Robert responded, “Here’s the problem: That’s the basis of the show.”
The writers inserted a line about Luke appealing to the ethics committee for an exception. The line was cut later due to time constraints. Let’s face it: Ethics chatter is stultifying in the face of cerebellum-devouring insects.
Where might senators of opposing parties meet — like that’s going to happen — if one is trying to get the other to switch his vote?
“I suggested the Senate gift shop,” McCallum says. “It’s small, in the basement in the Dirksen building, and nobody hangs around there.”
As for his advice and wisdom, McCallum says, the Kings and the show’s six writers “may listen to you, or they may not.”

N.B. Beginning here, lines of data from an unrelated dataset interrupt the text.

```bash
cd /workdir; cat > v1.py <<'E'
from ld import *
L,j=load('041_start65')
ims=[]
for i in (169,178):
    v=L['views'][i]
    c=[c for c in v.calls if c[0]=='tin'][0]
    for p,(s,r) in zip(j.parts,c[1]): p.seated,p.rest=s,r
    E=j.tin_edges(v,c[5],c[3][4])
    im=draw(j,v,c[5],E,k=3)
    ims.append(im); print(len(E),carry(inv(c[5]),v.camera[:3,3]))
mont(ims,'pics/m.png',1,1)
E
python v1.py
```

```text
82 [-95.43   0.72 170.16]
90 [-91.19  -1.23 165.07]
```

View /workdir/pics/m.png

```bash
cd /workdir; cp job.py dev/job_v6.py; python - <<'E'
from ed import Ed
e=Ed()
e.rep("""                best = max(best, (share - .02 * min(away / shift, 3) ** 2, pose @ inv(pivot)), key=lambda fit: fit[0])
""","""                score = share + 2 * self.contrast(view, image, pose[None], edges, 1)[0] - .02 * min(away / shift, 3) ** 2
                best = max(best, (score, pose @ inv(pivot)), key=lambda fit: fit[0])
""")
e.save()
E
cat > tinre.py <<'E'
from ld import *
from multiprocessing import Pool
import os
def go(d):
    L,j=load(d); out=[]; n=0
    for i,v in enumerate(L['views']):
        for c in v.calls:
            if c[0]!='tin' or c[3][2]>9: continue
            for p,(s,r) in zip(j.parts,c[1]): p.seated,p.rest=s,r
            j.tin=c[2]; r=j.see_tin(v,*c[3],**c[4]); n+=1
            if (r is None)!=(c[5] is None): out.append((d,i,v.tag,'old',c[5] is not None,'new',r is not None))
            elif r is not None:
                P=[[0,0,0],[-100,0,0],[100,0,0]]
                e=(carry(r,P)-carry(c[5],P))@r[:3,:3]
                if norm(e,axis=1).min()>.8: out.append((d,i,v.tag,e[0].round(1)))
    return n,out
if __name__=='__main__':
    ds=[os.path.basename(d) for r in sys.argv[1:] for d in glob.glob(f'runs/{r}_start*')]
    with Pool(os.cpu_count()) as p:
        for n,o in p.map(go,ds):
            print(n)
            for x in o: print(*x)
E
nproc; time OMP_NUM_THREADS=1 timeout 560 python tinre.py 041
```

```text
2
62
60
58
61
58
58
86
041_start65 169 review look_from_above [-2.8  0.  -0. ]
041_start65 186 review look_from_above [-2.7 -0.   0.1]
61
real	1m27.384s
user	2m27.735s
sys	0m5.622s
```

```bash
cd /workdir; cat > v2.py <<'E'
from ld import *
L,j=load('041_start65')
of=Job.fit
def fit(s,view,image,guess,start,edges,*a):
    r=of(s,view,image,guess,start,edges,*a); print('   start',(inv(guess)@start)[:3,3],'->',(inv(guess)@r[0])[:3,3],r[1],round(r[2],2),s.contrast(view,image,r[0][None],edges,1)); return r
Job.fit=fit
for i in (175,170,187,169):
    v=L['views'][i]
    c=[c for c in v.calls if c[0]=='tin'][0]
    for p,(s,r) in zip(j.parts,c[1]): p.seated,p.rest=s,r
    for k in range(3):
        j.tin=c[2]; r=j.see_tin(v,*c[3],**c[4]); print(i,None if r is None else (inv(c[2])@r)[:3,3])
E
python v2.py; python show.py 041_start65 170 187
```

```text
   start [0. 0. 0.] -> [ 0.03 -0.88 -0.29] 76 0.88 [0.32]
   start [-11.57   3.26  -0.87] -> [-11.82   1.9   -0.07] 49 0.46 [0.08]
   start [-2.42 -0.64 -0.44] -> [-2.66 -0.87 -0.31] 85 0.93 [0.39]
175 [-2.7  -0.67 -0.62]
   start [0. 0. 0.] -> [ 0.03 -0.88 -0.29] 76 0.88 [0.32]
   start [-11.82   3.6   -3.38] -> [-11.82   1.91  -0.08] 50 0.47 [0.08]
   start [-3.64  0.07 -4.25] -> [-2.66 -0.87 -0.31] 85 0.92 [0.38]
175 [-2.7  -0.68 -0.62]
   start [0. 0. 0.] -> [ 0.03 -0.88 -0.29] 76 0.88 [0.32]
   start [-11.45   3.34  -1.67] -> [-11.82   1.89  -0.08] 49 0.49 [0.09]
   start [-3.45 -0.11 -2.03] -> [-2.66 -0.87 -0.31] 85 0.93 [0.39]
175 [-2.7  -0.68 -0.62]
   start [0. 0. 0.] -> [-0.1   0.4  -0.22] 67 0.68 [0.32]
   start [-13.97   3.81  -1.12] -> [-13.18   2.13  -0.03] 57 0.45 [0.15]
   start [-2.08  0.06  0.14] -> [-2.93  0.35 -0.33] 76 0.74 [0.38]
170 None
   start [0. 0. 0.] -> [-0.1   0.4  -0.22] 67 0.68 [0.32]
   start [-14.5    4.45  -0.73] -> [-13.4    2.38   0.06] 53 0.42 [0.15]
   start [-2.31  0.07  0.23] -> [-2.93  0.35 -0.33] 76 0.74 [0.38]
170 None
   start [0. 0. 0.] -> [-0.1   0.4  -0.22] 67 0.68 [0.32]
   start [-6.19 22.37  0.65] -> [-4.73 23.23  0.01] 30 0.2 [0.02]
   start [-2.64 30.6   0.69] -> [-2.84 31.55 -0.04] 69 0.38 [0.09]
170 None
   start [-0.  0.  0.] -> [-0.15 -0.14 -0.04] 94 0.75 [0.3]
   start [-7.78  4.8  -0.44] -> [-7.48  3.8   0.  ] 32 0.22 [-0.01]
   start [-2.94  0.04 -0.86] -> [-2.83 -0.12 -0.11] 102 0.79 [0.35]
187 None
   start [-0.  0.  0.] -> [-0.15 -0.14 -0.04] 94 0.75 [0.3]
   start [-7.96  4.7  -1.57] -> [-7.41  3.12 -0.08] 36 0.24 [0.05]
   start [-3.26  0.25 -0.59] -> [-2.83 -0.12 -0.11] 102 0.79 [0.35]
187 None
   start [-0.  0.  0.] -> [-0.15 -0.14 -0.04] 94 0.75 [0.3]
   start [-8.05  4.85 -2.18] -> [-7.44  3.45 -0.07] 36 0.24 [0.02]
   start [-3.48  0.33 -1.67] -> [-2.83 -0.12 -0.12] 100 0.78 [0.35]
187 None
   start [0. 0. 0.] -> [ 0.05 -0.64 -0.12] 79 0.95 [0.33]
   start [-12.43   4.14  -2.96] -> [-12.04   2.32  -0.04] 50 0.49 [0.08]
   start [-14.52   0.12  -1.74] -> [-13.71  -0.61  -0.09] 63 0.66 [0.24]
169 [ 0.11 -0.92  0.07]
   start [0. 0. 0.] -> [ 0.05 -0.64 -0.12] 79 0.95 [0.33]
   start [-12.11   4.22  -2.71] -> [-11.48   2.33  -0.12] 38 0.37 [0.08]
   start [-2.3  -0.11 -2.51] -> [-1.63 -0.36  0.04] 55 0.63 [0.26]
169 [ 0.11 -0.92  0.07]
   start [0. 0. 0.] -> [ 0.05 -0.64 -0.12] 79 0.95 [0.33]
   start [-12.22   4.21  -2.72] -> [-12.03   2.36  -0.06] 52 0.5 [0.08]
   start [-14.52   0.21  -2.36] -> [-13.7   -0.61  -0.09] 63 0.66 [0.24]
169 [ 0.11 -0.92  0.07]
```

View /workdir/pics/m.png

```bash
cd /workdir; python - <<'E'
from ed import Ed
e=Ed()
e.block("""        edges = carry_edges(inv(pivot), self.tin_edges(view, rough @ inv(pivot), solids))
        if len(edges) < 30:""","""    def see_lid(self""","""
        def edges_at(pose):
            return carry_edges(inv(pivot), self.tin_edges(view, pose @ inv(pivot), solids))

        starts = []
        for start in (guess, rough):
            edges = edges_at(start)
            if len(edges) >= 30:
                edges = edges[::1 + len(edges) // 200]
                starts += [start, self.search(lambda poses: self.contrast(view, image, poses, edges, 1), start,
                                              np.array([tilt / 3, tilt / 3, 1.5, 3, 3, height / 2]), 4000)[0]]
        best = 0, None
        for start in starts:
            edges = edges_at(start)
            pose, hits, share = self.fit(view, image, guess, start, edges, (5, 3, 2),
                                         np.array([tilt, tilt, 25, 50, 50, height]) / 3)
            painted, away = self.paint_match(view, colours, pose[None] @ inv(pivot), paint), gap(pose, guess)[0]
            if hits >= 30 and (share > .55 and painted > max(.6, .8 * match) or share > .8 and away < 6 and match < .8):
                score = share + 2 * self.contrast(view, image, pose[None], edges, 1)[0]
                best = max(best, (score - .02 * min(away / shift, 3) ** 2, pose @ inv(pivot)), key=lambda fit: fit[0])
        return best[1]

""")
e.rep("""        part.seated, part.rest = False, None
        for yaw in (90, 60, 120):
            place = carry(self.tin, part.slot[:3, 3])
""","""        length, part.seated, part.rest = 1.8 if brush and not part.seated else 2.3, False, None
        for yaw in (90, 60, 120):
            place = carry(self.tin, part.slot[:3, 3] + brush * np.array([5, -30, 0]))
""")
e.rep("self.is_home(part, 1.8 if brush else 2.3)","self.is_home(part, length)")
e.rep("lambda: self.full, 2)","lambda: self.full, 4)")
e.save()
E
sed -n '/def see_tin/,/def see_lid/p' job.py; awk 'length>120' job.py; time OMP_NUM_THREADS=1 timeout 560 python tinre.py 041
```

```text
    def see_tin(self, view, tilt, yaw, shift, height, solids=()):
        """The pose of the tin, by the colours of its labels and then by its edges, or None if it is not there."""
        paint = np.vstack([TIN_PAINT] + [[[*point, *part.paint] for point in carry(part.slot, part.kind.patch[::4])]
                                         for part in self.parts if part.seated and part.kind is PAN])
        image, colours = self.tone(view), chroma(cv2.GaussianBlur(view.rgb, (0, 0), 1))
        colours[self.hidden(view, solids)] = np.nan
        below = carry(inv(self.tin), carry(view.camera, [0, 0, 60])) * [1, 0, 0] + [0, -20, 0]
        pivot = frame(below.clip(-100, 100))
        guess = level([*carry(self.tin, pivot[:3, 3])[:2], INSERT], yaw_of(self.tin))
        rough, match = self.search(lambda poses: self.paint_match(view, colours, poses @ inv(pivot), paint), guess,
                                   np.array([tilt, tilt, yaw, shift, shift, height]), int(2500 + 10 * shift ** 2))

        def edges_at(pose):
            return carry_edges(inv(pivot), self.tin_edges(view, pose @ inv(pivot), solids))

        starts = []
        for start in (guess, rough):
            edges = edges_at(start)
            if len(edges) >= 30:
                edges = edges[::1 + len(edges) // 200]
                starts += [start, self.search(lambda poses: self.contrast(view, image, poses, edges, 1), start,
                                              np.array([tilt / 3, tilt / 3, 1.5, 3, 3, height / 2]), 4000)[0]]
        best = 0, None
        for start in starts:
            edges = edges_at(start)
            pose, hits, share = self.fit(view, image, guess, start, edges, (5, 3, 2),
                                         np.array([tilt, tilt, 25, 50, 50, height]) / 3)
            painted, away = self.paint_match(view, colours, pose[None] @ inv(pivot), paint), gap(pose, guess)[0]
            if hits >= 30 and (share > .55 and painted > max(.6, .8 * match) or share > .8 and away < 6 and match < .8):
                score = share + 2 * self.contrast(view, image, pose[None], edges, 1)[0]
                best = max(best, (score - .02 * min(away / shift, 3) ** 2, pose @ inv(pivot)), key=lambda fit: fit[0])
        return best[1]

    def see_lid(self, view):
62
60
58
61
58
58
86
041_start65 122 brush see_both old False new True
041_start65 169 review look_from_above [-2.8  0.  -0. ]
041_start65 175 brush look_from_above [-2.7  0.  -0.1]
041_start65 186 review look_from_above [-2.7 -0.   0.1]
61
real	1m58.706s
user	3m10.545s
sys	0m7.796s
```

Which is so Washington. And Hollywood, too.
“BrainDead’s” soundstage, located a few blocks down (fittingly) Kingsland Avenue from the couple’s office, re-creates sections of the Russell Senate Office Building, including basement quarters for a minority party senator (not true). The wardrobe room has a vast collection of nondescript shirts for men and black pencil skirts for women (true and true). And cherry blossom trees in full flower appear outside virtually every window (if only).
The Kings insist “BrianDead” will be fair and balanced, skewering both Democrats and Republicans.
Christine Baranski, who played Diane Lockhart on “The Good Wife,” says that, on that series, “They tried to see both sides of the story and not write just from the liberal point of view,” often the default Hollywood position. Robert has found comedy in the political divide before, in his screenplay for 1994’s rom-com “Speechless,” about speechwriters working for opposing candidates.
The Kings have mapped out “BrainDead’s” next three seasons — if the series is renewed. The same characters will move to Wall Street.
Michelle notes, “They have a reason.”
Robert, laughing, says, “Wait? Is it that strange that characters would move from Washington to Wall Street? The hard one is the third season, which is supposed to move to Silicon Valley.” The final season would be set in Hollywood.
The theme, Robert insists, will remain the same: “It is all about how our institutions are made stupid.”
With or without the help of brain-eating bugs.